Thread overview
Why does multidimensional arrays not allocate properly?
Jan 22, 2017
Jot
Jan 22, 2017
rikki cattermole
Jan 22, 2017
Jot
Jan 22, 2017
albert-j
Jan 22, 2017
Nicholas Wilson
January 22, 2017
auto x = new int[][](n,m);

But one cannot freely assign anywhere in x:

x[3,6] = 4 crashes.

I, can, of course, convert everything to a linear matrix and index by i+w*j, but what's the point of having multidimensional matrices in D if they don't allocate them fully?




January 22, 2017
On 22/01/2017 9:05 PM, Jot wrote:
> auto x = new int[][](n,m);
>
> But one cannot freely assign anywhere in x:
>
> x[3,6] = 4 crashes.
>
> I, can, of course, convert everything to a linear matrix and index by
> i+w*j, but what's the point of having multidimensional matrices in D if
> they don't allocate them fully?

It does allocate them fully, you're indexing them wrong.

void main() {
	auto x = new int[][](1, 2);
	x[0][1] = 3;	
}

January 22, 2017
On Sunday, 22 January 2017 at 08:07:26 UTC, rikki cattermole wrote:
> On 22/01/2017 9:05 PM, Jot wrote:
>> auto x = new int[][](n,m);
>>
>> But one cannot freely assign anywhere in x:
>>
>> x[3,6] = 4 crashes.
>>
>> I, can, of course, convert everything to a linear matrix and index by
>> i+w*j, but what's the point of having multidimensional matrices in D if
>> they don't allocate them fully?
>
> It does allocate them fully, you're indexing them wrong.
>
> void main() {
> 	auto x = new int[][](1, 2);
> 	x[0][1] = 3;	
> }

No, that isn't the reason, it was cause I was going past the end when I added some new code(the [3,6] was suppose to be [3][6]).

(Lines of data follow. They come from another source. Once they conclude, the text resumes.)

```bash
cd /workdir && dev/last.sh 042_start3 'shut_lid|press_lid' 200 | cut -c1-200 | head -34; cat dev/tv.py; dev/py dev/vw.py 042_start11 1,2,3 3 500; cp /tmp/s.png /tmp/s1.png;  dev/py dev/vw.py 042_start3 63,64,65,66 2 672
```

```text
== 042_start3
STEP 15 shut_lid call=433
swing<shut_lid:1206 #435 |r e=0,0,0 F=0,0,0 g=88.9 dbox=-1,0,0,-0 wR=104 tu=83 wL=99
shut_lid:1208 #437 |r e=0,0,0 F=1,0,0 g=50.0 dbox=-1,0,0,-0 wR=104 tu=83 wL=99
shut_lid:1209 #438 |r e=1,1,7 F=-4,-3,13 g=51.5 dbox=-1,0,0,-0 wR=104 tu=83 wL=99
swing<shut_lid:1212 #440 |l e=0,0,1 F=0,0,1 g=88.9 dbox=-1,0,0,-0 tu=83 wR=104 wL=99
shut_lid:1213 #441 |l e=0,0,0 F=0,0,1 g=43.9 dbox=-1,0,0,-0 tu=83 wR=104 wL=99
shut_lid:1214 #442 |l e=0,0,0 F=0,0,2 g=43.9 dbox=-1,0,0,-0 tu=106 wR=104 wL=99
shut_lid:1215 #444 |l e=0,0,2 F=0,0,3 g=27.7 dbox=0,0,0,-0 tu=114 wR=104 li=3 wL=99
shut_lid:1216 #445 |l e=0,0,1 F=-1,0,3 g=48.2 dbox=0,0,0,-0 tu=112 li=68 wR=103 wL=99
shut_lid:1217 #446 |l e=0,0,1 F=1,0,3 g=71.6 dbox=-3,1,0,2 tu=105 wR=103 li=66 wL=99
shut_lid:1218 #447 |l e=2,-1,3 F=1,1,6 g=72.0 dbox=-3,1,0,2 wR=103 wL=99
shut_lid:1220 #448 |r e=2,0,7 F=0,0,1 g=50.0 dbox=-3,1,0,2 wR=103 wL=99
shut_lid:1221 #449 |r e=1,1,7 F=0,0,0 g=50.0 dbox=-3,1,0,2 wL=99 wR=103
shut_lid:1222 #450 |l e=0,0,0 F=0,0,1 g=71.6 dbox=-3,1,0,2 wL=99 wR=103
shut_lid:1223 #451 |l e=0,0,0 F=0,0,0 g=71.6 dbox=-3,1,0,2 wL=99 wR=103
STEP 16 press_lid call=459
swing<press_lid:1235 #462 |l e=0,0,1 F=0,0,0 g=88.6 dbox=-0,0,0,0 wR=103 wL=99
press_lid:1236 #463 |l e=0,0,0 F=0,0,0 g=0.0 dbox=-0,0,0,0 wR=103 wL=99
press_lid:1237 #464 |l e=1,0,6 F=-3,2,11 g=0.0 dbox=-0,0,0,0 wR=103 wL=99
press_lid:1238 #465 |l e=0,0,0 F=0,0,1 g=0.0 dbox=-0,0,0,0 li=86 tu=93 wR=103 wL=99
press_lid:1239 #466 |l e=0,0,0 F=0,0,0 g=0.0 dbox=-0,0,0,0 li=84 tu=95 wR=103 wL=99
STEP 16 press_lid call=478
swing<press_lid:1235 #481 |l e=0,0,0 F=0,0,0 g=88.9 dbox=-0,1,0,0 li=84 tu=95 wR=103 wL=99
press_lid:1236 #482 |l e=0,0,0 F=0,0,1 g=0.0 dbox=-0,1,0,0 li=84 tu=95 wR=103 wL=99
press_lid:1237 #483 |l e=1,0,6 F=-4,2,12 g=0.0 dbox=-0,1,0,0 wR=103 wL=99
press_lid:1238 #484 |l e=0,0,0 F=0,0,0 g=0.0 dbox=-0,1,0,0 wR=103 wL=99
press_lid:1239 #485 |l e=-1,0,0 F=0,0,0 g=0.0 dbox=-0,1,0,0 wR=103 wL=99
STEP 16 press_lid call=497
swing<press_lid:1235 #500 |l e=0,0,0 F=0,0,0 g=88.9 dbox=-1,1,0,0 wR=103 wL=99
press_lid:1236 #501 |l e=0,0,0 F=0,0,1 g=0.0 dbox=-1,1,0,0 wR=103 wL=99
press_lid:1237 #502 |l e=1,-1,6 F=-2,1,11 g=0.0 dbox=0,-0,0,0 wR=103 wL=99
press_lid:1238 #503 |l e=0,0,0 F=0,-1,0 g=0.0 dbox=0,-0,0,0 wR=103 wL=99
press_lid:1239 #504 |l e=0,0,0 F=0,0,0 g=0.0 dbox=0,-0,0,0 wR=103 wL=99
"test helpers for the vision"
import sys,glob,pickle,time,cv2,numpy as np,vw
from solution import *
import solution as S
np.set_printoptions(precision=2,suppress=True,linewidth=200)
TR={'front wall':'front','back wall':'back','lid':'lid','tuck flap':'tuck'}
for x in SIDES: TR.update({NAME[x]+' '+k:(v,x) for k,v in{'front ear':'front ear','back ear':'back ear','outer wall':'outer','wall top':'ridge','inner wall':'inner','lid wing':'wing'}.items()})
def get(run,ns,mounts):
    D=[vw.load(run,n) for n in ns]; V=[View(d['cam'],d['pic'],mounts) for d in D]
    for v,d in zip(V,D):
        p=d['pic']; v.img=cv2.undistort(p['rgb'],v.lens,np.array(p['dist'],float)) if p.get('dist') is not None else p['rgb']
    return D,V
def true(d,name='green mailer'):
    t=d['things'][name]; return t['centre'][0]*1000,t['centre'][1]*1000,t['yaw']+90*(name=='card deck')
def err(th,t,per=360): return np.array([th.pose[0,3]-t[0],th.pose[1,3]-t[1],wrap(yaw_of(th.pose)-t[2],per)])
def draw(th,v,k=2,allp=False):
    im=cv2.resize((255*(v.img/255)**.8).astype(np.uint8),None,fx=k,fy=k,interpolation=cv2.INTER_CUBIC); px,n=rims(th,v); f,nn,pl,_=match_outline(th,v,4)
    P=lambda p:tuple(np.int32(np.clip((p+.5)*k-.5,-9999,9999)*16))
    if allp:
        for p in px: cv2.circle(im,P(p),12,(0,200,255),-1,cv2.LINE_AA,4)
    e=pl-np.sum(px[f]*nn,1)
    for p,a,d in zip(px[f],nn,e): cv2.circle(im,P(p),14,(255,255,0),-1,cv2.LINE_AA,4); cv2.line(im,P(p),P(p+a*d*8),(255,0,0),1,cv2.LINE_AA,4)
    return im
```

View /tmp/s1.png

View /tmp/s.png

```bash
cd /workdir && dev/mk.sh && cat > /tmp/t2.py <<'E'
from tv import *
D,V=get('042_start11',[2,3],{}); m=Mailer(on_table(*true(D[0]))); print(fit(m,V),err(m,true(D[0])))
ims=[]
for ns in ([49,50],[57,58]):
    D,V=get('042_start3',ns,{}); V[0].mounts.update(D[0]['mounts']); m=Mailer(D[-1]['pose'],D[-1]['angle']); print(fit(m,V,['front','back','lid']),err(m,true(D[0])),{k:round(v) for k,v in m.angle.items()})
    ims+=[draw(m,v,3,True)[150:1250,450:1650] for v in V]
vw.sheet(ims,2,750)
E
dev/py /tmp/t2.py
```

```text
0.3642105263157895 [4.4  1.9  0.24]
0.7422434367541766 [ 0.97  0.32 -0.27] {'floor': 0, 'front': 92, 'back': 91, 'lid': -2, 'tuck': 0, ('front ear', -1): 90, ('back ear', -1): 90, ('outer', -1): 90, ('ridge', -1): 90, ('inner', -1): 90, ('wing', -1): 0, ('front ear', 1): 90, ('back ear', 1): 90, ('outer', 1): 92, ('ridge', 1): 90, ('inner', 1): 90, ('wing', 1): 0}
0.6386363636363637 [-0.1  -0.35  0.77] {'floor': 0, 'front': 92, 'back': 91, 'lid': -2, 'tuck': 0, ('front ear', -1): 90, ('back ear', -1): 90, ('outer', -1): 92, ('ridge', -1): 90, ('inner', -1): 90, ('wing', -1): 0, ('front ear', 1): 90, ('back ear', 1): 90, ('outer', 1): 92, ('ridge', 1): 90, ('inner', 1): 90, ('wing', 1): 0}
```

I tried it before and it was crashing before I added the new code and visualD seems to not be updating variable values properly anymore so I can't really debug ;/


In anycase, what is the correct notation for indexing?

x = new int[][](width, height)

and x[height][width] or x[width][height]?


January 22, 2017
> In anycase, what is the correct notation for indexing?
>
> x = new int[][](width, height)
>
> and x[height][width] or x[width][height]?

It's x[width][height], but because indexing is 0-based, largest valid indexes are
x[width-1][height-1].


January 22, 2017
On Sunday, 22 January 2017 at 08:18:35 UTC, Jot wrote:
> On Sunday, 22 January 2017 at 08:07:26 UTC, rikki cattermole wrote:
>> On 22/01/2017 9:05 PM, Jot wrote:
>>> auto x = new int[][](n,m);
>>>
>>> But one cannot freely assign anywhere in x:
>>>
>>> x[3,6] = 4 crashes.
>>>
>>> I, can, of course, convert everything to a linear matrix and index by
>>> i+w*j, but what's the point of having multidimensional matrices in D if
>>> they don't allocate them fully?
>>

If you want multidimensional array (matrices, tensors) use either
std.experimental.ndslice or mir.ndslice (they are (effectively) the
same package, one is a dev version of the other).
see https://github.com/libmir/

>> It does allocate them fully, you're indexing them wrong.
>>
>> void main() {
>> 	auto x = new int[][](1, 2);
>> 	x[0][1] = 3;	
>> }
>
> No, that isn't the reason, it was cause I was going past the end when I added some new code(the [3,6] was suppose to be [3][6]).
>
> I tried it before and it was crashing before I added the new code and visualD seems to not be updating variable values properly anymore so I can't really debug ;/
>
>
> In anycase, what is the correct notation for indexing?
>
> x = new int[][](width, height)
>
> and x[height][width] or x[width][height]?

The trick is to remember that in D int[][] is effectively (int[])[].
As such indexing the outer dimension gives you the inner dimension.

so x[height-1][width-1] will give you the "last" element.

visually if - is an int
[ - - - - - - - - -]
[ - - - - 9 - - - -]
[ - - - - - - - - -]
the first index (i.e index it once and it) gives you the row, index it again to get the value.